Mais plusieurs points sont à vérifier avant la procédure :

  • Constater l'abandon de la concession visuellement (manque de soins, monuments délabrés ou effondrés...).
  • La concession n'est pas entretenue par un organisme public tel que mairie ou autre, si la concession est centenaire ou perpétuelle.
  • Par ailleurs le contrat de la concession doit être d'au moins 30 ans.
  • Depuis 10 ans, aucune inhumation n'est à constater.

Cependant, il s'agit simplement d'un jugement de la mairie et ses Elus ou représentants, il n'existe aucun texte de loi .

Avant tout il faudra avertir la famille:

  • dans un premier temps, la mairie effectue un état des lieux des tombes pour constater leur manque d'entretien ;
  • Par lettre recommandée avec accusé de reception, la commune convoque les ayants droit pour un rendez-vous un mois après.
  • En cas d'un manque sur l'identité des ayants droits, la convocation est affichée sur les murs de la mairie et les portes du cimetière.

Il faut ensuite constater l'abandon par procés-verbal :

  • doivent être présents, le maire ou un agent de la municipalité, le commissaire, un garde champêtre ou un membre de la force publique, et les ayants droits ou un mandataire ;
  • selon l'Article R2223-14 du CGCT, le document mentionne l'emplacement de la tombe, son état, la date du contrat et l'identité des contractants, le nom des personnes inhumées. Il est accompagné du double du contrat de concession, ou d'un acte signifiant que la concession a plus de 30 ans ;
  • le procés-verbal est alors signé par toutes les personnes présentes.

Ce procès-verbal doit être diffusé (appelé officiellement « publicité ») :

  • Par lettre recommandé avec AR, il est envoyé à la famille, avec mise en demeure de remettre en état la tombe.
  • Certains passages de ce document sont placés à l'entrée de la mairie, du cimetière, avec obligation de renouveler sous quinzaine pendant un mois. Le procés-verbal est accompagné d'un certificat du Maire spécifiant le bon affichage des présentes.
  • la liste des concessions abandonnées est disponible auprès du conservateur du cimetière.
  • Un affichage "Concession abandonnée" est mis en place sur les tombes concernées.

 

Trois ans après l'établissement du premier document, un second procès verbal est effectué dans les mêmes conditions que le premier, pour ainsi vérifier s'il y a eu réparations ou pas :

  • Si la concession est à nouveau en bon état, la procédure est alors suspendue.
  • Si rien n'a été fait, un nouveau procés-verbal est envoyé à la famille dans les mêmes conditions.
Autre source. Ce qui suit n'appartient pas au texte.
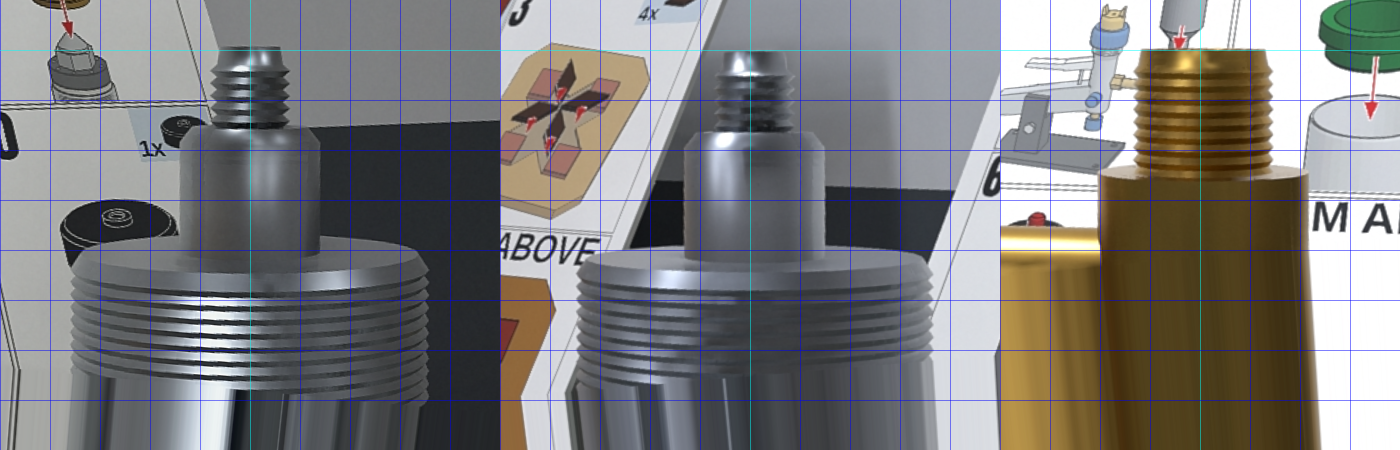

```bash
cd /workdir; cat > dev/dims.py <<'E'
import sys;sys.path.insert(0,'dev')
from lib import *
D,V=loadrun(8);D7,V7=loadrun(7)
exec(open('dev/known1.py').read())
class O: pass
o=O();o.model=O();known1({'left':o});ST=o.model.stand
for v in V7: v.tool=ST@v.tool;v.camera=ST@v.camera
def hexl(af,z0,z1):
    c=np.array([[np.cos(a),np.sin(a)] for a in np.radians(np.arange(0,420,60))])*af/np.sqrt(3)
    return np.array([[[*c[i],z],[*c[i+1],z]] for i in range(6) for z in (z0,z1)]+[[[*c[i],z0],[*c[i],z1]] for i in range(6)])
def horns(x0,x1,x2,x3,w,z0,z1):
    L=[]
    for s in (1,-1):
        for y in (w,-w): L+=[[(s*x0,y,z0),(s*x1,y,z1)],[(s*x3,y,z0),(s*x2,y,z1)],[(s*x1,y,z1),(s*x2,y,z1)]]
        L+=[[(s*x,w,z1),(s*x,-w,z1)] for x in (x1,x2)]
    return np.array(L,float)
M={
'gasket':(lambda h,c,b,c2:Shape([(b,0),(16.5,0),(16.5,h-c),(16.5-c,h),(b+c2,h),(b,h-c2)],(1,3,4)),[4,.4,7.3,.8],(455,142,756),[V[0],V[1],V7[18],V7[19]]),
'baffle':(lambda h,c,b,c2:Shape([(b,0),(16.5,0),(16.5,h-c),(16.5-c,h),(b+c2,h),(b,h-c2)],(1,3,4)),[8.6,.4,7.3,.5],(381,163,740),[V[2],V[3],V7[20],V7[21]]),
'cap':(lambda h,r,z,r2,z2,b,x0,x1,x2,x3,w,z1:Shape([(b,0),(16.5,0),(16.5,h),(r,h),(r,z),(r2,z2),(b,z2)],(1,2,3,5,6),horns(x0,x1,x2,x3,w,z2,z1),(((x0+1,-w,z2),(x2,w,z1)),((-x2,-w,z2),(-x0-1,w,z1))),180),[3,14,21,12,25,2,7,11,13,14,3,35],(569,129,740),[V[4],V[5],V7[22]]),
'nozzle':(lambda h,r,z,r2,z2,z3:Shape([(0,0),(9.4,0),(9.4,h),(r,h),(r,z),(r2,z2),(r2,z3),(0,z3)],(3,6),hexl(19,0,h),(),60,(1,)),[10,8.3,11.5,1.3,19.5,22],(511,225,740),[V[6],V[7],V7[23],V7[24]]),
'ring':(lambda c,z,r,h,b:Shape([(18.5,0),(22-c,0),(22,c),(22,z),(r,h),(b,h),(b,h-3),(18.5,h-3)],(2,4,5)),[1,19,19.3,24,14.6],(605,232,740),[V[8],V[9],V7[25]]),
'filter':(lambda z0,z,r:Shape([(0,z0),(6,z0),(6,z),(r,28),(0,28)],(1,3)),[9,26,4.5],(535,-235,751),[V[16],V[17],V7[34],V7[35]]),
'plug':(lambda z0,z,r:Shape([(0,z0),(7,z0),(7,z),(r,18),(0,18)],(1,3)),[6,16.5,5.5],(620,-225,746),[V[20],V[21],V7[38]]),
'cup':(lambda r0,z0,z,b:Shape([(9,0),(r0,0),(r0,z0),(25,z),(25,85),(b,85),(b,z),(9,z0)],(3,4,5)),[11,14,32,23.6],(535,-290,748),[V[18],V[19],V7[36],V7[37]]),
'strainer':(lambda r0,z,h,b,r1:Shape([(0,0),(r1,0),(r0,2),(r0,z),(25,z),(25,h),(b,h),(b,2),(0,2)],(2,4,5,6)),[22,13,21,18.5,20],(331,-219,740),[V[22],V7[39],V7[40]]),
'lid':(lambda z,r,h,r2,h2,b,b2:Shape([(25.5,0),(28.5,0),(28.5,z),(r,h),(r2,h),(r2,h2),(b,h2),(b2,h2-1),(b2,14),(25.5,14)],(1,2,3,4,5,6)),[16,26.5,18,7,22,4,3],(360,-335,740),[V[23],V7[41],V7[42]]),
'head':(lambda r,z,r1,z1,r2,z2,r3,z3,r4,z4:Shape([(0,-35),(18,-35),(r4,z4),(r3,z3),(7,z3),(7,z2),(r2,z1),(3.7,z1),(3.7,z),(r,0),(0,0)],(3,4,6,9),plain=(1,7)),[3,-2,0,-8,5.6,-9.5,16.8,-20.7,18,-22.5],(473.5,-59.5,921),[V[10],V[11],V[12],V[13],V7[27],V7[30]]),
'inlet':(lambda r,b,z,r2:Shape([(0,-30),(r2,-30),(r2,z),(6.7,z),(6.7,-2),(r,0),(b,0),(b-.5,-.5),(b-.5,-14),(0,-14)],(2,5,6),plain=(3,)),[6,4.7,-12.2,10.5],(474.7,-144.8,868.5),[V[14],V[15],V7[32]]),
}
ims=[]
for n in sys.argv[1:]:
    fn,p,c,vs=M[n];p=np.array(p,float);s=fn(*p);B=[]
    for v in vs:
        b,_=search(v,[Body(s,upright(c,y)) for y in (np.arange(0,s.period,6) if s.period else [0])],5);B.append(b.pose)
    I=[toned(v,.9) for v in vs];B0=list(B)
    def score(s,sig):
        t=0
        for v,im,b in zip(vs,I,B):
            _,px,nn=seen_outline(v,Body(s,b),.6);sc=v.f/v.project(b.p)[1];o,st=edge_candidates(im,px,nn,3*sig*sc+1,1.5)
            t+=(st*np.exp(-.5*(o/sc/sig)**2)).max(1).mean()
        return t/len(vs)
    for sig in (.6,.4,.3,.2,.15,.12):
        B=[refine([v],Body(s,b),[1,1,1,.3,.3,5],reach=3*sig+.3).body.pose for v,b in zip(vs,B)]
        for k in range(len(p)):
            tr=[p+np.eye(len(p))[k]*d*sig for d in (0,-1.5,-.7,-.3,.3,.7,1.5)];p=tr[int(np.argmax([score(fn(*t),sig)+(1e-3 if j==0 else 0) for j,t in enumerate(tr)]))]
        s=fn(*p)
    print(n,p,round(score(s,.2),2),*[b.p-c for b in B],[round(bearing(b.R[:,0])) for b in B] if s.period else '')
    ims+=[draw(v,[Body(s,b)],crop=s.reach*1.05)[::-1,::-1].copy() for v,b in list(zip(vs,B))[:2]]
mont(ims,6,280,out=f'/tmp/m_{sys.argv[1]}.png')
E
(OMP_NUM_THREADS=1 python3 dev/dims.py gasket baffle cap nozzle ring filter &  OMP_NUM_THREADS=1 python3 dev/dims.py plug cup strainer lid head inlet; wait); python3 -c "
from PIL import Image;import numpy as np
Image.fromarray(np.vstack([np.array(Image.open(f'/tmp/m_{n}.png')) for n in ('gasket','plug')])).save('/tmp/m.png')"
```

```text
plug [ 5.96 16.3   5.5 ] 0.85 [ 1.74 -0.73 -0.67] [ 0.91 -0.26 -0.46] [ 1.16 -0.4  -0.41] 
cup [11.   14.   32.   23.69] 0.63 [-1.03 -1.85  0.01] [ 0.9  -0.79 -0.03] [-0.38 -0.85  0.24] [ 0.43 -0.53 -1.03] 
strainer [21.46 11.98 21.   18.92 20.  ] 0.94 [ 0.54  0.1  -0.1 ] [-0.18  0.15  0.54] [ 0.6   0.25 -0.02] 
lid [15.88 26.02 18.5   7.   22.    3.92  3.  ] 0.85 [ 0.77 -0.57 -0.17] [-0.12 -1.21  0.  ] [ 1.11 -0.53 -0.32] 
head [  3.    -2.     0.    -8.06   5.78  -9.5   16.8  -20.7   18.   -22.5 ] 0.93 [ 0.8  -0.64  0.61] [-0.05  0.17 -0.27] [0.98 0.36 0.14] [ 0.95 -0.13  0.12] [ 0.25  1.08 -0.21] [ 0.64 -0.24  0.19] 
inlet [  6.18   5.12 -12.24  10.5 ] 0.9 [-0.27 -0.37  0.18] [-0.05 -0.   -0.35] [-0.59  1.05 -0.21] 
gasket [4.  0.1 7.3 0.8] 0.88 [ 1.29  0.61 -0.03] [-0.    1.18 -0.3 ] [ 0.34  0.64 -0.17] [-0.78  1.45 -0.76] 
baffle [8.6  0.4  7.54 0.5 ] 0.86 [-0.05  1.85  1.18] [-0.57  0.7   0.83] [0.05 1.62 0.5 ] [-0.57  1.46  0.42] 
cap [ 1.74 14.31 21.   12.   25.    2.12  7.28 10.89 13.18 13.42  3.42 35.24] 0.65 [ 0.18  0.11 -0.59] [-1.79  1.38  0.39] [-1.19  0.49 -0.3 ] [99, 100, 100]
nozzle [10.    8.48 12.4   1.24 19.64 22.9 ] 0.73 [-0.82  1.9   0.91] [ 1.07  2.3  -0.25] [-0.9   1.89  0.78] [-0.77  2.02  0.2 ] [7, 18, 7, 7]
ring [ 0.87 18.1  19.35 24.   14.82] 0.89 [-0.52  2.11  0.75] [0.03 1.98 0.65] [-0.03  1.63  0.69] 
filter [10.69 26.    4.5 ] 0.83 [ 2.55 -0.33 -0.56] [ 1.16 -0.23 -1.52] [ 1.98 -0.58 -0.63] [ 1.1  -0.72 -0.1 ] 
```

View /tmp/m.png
Ils ont alors 1 mois pour agir.
  • si la famille n'est pas connue ou identifiée, le document est affiché en mairie et au cimetière.
  • Au bout d'un mois, une réunion de conseil municipal vient statuer sur la reprise ou non de la concession. 

 

Après la reprise de concession

Après validation par la conseil municipal, un arrêté municipal est mis en place, faisant l'objet d'une publication.

Un mois plus tard les travaux de remise en état et de reprise de concession peuvent démarrer, sur décision du maire.

A savoir :

  • le démantèlement du monument funéraire (pierre tombale, stèles, plaques, …), soit pour destruction, soit pour revente ;
  • l'exhumation des restes à placer dans l'ossuaire ou incinérés en vertu de l'article L. 2223-4 du CGCT.
    Une fois ces opérations réalisées, la concession peut être remise en circulation.